British Foreign Secretary Boris Johnson has resigned, amid deepening turmoil in Prime Minister Theresa May's government.
Johnson's resignation, announced by Downing Street on July 9, came just hours after the government’s senior-most official in charge of negotiating Britain's exit from the European Union stepped down.
"This afternoon, the prime minister accepted the resignation of Boris Johnson as Foreign Secretary," May's office said in a statement.
Johnson later released his own statement, in which he accused May of surrendering in the negotiations with the European Union.
"The Brexit dream is dying, suffocated by needless self doubt," he wrote.

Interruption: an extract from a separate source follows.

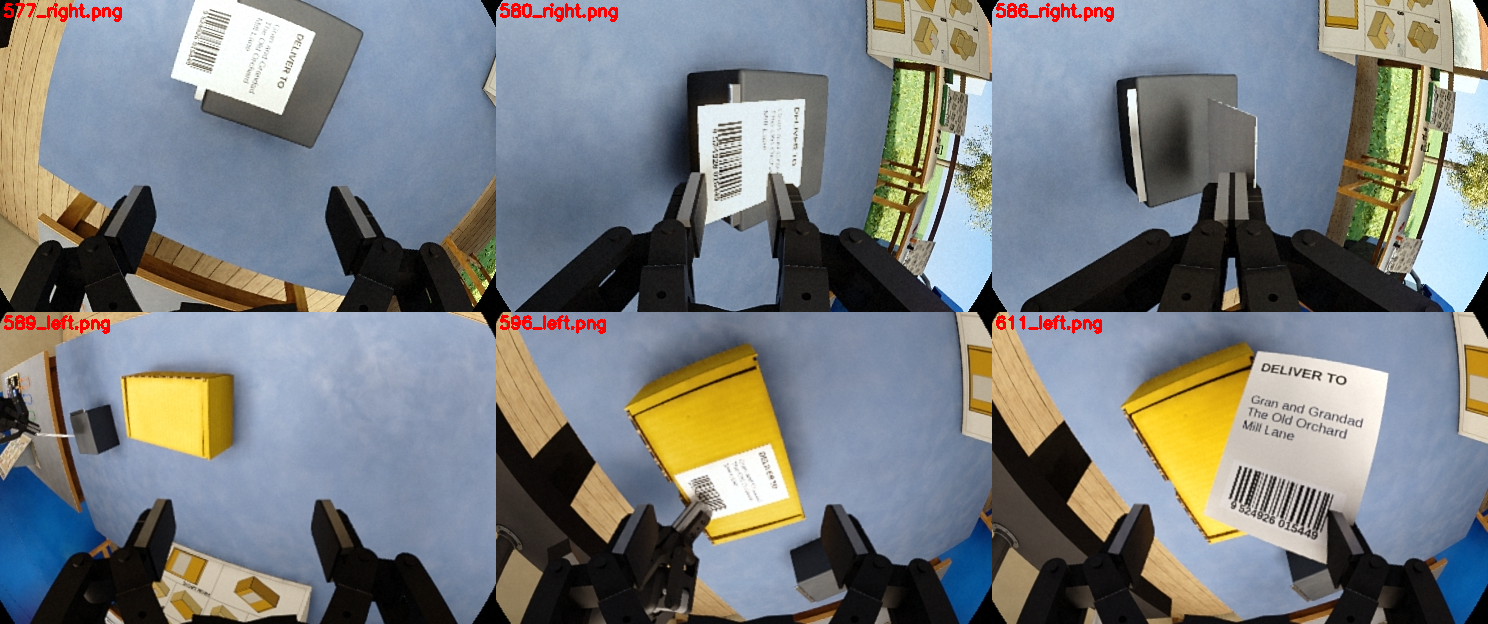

In his resignation earlier on July 9, David Davis, whose informal title is Brexit secretary, criticized a hard-won agreement that May had extracted from senior ministers on a strategy to leave the European Union.
The resignations plunged May's already fragile government into deep uncertainty. She has lost two ministers in the past year over sexual misconduct allegations.
May replied to Davis's criticism in a letter, saying that her Brexit plan was in line with her commitment to leave the European single market and customs union.
May appointed Dominic Raab who was previously housing minister as the new Brexit minister.
Britain is scheduled to leave the EU by the end of March 2019 following a June 2016 public referendum that showed a narrow margin of support for leaving the bloc.